= Bob Shoffner =

American jazz musician

Bob Shoffner (April 4, 1900 – March 5, 1983) was an American jazz trumpeter.

Shoffner grew up in St. Louis, Missouri, and played drums and bugle before settling on trumpet at age eleven. He played trumpet in a military band while serving in the U.S. Army from 1917-1919, and then played with Charlie Creath and Tommy Parker in territory bands. He relocated to Chicago in 1921, and played with John H. Wickcliffe, Everett Robbins, and Mae Brady. He returned to St. Louis and duty under Creath briefly before heading back to Chicago to play under Honore Dutrey and then, in 1924, to replace Louis Armstrong in King Oliver's Creole Jazzband. He played with Oliver until 1927, and spent time with Dave Peyton and Lottie Hightower during this time as well.

Shoffner suffered a lip ailment in 1927, but returned after a few months to play with Charles Elgar (1928), Erskine Tate, Jerome Carrington, McKinney's Cotton Pickers (1931), and Frankie Jaxon (1932).
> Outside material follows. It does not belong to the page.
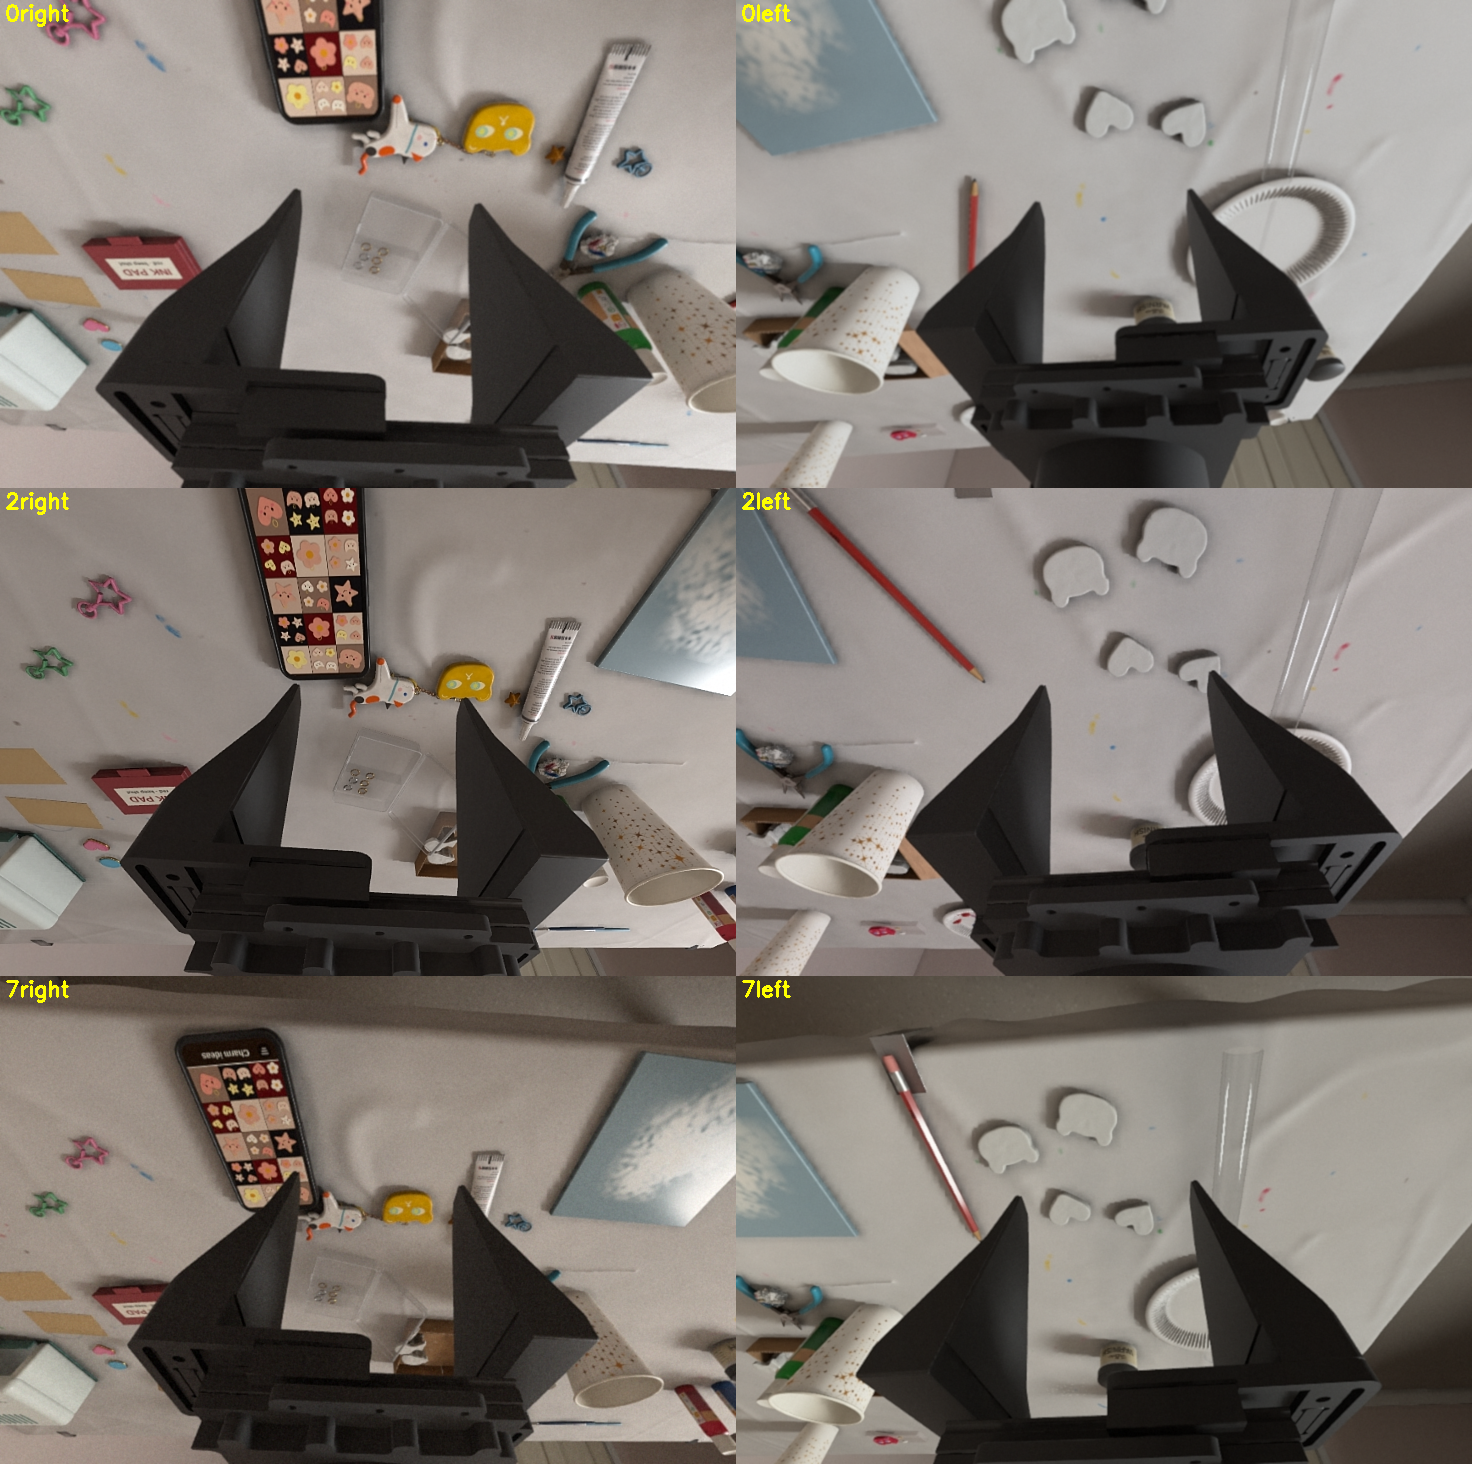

He moved to New York City in 1934, and played there with Fess Williams, Fletcher Henderson, and Hot Lips Page (1938). He returned once more to Chicago around 1940, and took a job working for the state; he recorded with Richard M. Jones in the middle of the 1940s, but then took a hiatus from music until 1957 to play with Franz Jackson's Original Jazz All-Stars (1957-1963). Health concerns forced him into semi-retirement after this time.

Shoffner also recorded in the 1920s with Lovie Austin, Jimmy O'Bryant, Ida Cox, and Luis Russell.